The few gaining sectoral indices on the BSE were Power up by 0.89%, Energy up by 0.46%, Consumer Durables up by 0.43% and Utilities was up by 0.31%, while Metal down by 1.79%, Auto down by 1.52%, Bankex down by 1.51%, Basic Materials down by 1.20% and PSU was down by 0.97% were the top losing indices on BSE.

The top gainers on the Sensex were Power Grid Corporation up by 2.52%, TCS up by 1.16%, Reliance Industries up by 0.99%, NTPC up by 0.96% and HCL Technologies up by 0.28%. On the flip side, Tata Motors - DVR down by 3.51%, Tata Motors down by 3.32%, SBI down by 2.93%, Vedanta down by 2.31% and HDFC down by 2.26% were the top losers.

Meanwhile, terming the government's recent move to slash corporate tax rate as a bold measure and a highly positive step, the Reserve Bank of India (RBI) Governor Shaktikanta Das has said that it made India a very attractive destination for foreign investment. He said ‘India's corporate tax now becomes very competitive compared to other emerging market economies in ASEAN and other parts of Asia. So far as international investors are concerned, so far as FDI is concerned, I think India stands definitely in a very competitive position, and would be able to attract higher investments.’

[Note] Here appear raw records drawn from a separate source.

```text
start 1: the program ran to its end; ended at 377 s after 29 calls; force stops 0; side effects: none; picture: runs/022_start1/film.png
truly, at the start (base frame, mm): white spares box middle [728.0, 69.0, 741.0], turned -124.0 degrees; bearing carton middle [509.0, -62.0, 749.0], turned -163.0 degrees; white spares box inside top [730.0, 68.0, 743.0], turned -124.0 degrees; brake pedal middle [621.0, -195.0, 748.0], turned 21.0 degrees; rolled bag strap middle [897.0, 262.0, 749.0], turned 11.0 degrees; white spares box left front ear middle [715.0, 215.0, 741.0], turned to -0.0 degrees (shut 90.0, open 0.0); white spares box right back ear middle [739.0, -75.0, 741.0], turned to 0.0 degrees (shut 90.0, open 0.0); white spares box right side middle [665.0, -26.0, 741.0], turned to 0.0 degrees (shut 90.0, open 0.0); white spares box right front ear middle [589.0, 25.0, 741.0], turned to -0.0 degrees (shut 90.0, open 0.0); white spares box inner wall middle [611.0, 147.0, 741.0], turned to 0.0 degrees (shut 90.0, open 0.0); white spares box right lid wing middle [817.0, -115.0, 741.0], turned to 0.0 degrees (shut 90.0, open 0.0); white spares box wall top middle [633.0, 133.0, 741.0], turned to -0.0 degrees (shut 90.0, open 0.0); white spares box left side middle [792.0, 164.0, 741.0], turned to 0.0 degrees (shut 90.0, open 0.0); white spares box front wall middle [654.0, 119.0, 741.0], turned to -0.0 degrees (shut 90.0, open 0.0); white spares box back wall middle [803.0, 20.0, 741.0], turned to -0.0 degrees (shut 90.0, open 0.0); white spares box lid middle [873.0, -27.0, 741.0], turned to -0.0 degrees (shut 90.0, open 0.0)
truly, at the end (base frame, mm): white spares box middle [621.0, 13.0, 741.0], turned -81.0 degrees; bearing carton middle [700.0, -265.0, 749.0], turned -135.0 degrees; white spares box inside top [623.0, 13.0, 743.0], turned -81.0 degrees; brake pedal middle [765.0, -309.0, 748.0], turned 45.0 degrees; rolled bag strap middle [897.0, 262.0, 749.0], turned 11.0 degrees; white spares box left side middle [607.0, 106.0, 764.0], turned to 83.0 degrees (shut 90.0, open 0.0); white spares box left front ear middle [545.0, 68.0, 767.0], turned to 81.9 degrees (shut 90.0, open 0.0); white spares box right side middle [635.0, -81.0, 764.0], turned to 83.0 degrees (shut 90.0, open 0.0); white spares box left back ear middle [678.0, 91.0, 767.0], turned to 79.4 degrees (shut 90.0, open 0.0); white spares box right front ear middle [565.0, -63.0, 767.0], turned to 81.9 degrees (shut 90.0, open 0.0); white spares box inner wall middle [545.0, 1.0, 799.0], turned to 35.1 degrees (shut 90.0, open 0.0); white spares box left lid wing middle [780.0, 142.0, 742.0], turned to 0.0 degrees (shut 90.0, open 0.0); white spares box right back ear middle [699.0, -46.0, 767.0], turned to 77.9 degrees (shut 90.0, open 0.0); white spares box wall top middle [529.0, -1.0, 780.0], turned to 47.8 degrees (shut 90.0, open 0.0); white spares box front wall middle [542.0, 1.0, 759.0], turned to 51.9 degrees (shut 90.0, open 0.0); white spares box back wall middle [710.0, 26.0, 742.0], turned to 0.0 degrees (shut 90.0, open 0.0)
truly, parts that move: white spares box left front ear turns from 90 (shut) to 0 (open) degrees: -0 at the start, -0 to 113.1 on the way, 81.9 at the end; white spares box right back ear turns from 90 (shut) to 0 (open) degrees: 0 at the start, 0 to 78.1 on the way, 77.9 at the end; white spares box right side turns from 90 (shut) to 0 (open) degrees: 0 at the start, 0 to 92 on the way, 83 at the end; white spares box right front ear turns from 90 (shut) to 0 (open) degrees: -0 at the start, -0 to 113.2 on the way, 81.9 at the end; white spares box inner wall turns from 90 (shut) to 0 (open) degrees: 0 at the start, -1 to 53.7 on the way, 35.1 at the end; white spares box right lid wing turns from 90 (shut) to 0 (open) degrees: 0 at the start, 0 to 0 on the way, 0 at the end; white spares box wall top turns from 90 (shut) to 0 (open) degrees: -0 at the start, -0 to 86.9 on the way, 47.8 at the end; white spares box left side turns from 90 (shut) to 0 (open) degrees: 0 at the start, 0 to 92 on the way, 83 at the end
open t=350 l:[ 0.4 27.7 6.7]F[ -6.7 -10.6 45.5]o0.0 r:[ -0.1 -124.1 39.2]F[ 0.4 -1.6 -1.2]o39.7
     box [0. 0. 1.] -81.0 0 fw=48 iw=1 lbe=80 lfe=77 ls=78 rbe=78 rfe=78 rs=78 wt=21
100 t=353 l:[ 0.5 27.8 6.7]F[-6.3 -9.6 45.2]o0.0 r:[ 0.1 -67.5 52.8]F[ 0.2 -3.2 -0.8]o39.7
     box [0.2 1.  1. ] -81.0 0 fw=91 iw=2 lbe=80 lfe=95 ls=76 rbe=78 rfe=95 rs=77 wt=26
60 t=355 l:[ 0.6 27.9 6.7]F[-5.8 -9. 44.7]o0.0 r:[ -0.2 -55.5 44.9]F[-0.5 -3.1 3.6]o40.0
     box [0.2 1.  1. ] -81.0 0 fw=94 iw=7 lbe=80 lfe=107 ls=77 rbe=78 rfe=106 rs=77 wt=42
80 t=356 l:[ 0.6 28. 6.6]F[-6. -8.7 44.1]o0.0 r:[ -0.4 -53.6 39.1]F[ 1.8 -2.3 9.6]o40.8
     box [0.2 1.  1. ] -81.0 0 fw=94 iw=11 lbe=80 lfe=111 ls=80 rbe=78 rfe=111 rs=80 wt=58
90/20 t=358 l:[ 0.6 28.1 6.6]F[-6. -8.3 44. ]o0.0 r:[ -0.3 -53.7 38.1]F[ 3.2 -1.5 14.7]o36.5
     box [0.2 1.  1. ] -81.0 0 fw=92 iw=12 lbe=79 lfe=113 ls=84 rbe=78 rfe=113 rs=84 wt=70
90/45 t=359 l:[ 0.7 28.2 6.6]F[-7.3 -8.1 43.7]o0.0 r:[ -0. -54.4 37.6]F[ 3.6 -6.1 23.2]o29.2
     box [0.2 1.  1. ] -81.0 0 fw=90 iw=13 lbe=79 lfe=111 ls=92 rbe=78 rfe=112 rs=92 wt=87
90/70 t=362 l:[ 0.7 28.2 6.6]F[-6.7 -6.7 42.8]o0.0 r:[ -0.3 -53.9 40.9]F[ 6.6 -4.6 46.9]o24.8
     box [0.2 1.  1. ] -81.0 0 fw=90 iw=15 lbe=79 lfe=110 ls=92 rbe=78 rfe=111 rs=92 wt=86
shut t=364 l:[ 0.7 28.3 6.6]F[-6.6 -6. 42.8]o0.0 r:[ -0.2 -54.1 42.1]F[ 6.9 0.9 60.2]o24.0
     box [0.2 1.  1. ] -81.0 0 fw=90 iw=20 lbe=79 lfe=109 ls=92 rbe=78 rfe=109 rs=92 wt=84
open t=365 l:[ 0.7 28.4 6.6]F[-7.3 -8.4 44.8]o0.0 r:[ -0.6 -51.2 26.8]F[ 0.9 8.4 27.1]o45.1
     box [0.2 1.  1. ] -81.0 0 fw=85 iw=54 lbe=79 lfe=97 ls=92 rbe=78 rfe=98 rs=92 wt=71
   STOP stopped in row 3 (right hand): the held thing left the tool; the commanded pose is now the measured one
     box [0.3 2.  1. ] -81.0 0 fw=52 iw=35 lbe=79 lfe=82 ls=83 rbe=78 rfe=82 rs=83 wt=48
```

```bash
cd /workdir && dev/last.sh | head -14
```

About domestic investors, he said, they now have more cash so they will be able to undertake more capital expenditure. He also said they can invest more and some of them can deleverage their liabilities which will add strength to their balance sheets. In the biggest reduction in 28 years, the government on September 20 cut corporate tax rate by almost 10 percentage points as it looked to pull the economy out of a six-year low growth and a 45-year high unemployment rate by reviving private investments with a Rs 1.45 lakh crore tax break. Base corporate tax for existing companies has been reduced to 22% from the current 30%.

Besides, the three-day monetary policy committee meeting will begin on October 1 amid expectations of rate cut to be announced on October 4 in a bid to revive the sagging economy. Earlier, Das had said the government has limited fiscal space to support growth, but low inflation can help the monetary authority ease policy rates further and help boost the economy. The RBI has already cut rates four times to the tune of 110 basis points this year to push growth.

The CNX Nifty is currently trading at 11492.40, down by 95.80 points or 0.83% after trading in a range of 11491.35 and 11564.95. There were 10 stocks advancing against 40 stocks declining on the index.

The top gainers on Nifty were Power Grid Corporation up by 2.34%, Titan Company up by 1.19%, TCS up by 1.07%, Reliance Industries up by 1.01% and NTPC up by 0.74%. On the flip side, Tata Motors down by 3.48%, SBI down by 2.99%, Eicher Motors down by 2.56%, Vedanta down by 2.50% and Hindalco down by 2.40% were the top losers.

All Asian markets were trading in red; Hang Seng decreased 249.08 points or 0.95% to 26,031.92, Nikkei 225 slipped 93.72 points or 0.42% to 22,005.12, Taiwan Weighted dropped 70.86 points or 0.65% to 10,847.15, Straits Times trembled 19.93 points or 0.63% to 3,135.53, KOSPI fell 17.35 points or 0.83% to 2,083.69, Shanghai Composite declined 17.09 points or 0.57% to 2,968.25 and Jakarta Composite was down by 13.59 points or 0.22% to 6,124.02.